The village of Palatine is giving a second chance to a developer.
Northpointe Development previously attempted to build affordable housing at 874-920 N. Quentin Rd., but the village council did not support those plans. However, the council is more inclined with a site closer to downtown.
Councilmen July 11 unanimously voted to approve the company’s site plan for the former Kinsch Village Florist and Garden Center property at 301 W. Johnson St., which has been vacant since the summer of 2020. Northpointe is planning something broadly similar to the original Quentin Road proposal: a 58-unit, three-story building made up of a mix of one-bedroom, two-bedroom and three-bedroom units.
The major difference is that the side of the building facing Johnson Street is made up of four, two-story, three-bedroom apartments. And, unlike in the Quentin Road development, there is a buffer between the site and single-family homes further west. Northpointe plans to keep the forested area on the west half of the property intact.
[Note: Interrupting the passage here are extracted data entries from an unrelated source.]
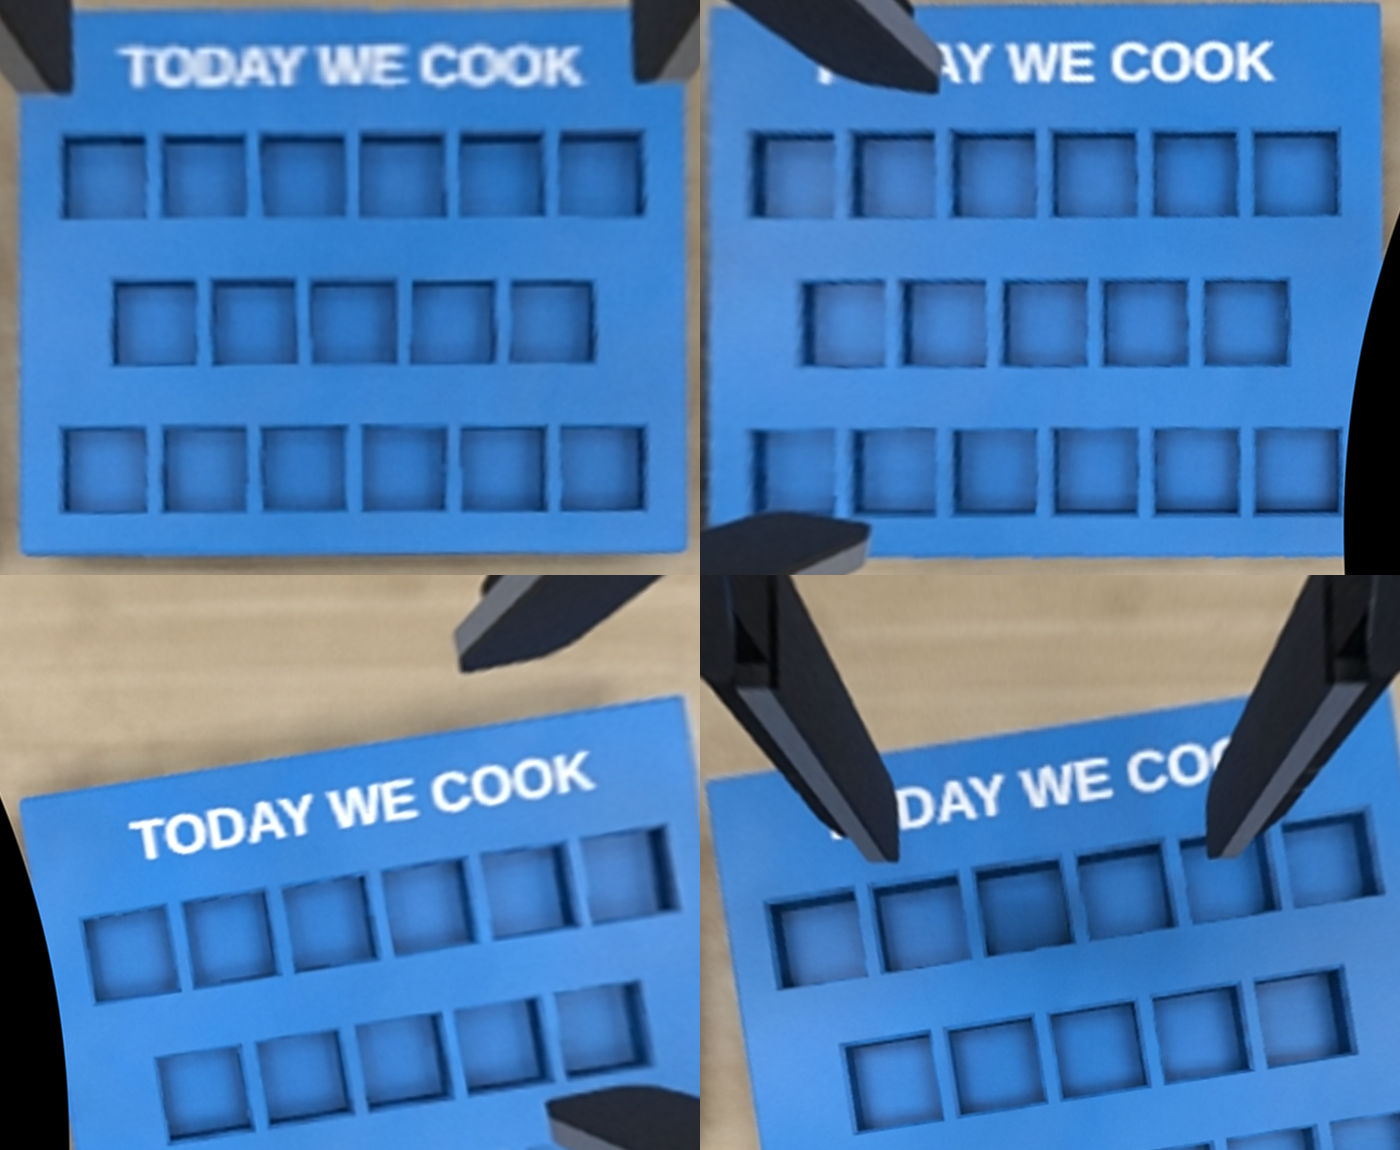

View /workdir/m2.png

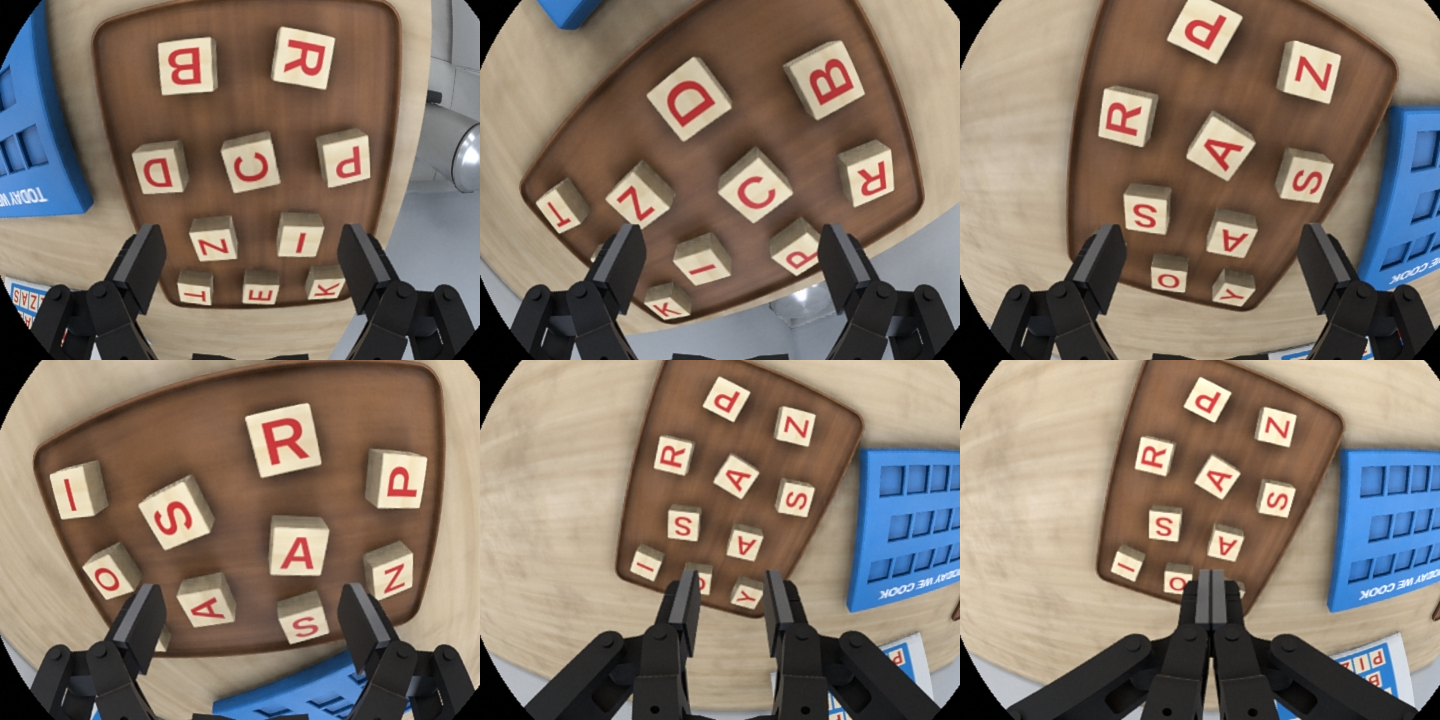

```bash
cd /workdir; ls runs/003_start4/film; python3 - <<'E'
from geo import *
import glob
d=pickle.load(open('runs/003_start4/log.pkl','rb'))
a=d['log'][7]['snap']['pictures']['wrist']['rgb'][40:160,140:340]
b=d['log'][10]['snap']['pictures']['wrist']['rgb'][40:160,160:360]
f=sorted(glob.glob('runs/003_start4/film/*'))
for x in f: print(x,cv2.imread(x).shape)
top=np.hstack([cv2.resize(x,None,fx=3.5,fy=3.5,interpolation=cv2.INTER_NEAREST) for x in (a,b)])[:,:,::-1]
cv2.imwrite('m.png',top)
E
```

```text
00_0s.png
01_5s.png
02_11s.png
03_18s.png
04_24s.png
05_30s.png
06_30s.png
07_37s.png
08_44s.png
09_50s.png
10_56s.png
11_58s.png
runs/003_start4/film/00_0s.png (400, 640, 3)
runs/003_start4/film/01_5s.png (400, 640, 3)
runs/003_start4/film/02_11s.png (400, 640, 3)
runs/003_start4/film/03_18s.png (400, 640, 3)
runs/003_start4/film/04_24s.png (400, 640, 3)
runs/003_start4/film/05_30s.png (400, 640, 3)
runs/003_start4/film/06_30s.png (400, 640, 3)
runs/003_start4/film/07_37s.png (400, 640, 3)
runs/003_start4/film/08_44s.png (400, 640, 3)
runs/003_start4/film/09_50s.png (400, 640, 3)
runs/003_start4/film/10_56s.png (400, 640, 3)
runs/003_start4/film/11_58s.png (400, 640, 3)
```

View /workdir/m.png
According to the company website, the Kinsch family operated the garden center on the property between 1938-2020. The announcement on the website states that, “with the rising business cost and Cook County taxes, it has become increasingly difficult to operate over the past several years.” Kinsch still operates a floral market downtown at 48 W. Palatine Rd.
Northpointe has built a number of affordable housing projects in Wisconsin and Michigan’s upper peninsula, but this would be their first project in Illinois. The company previously received $15 million in tax credits from the Illinois Housing Development Authority (IHDA) to build apartments that would be affordable to tenants earning 30-80% of the Area Median Income for Cook County, which, depending on the size of the unit, would be between $1,000 and $1,500 a month. The tax credits require Northpointe to build a development somewhere in Palatine or lose those credits.
Sean O’Brien, Northpointe’s principal, previously described the project as a way to make sure Palatine’s working-class residents have quality housing in the community. He said that the existing residents would get priority, but they couldn’t legally limit it to Palatine residents.
The Quentin Road version of the proposal saw backlash from residents of the single-family units further west and north, who were worried about the impact of traffic, the development’s density and the safety of children living in the development as they try to cross busy Quentin Road.
Some residents also pointed to the fact that the site was far from the Metra station and Pace’s Route 604, the only Pace route that serves the village.
In response to the feedback, Northpointe scaled down the Quentin proposal, but the concerns remained, and the village council unanimously rejected it on Jan. 17.
By contrast, the Kinsch site proposal didn’t face any public opposition.
Palatine Director of Planning and Zoning Ben Vyverberg, who advised against approving both iterations of the Quentin proposal, said that he had no issue with density or traffic impact.
Councilman Tim Millar (Dist. 1) asked if the village wanted to impose parking restrictions on the site given that Paddock Elementary School is directly east.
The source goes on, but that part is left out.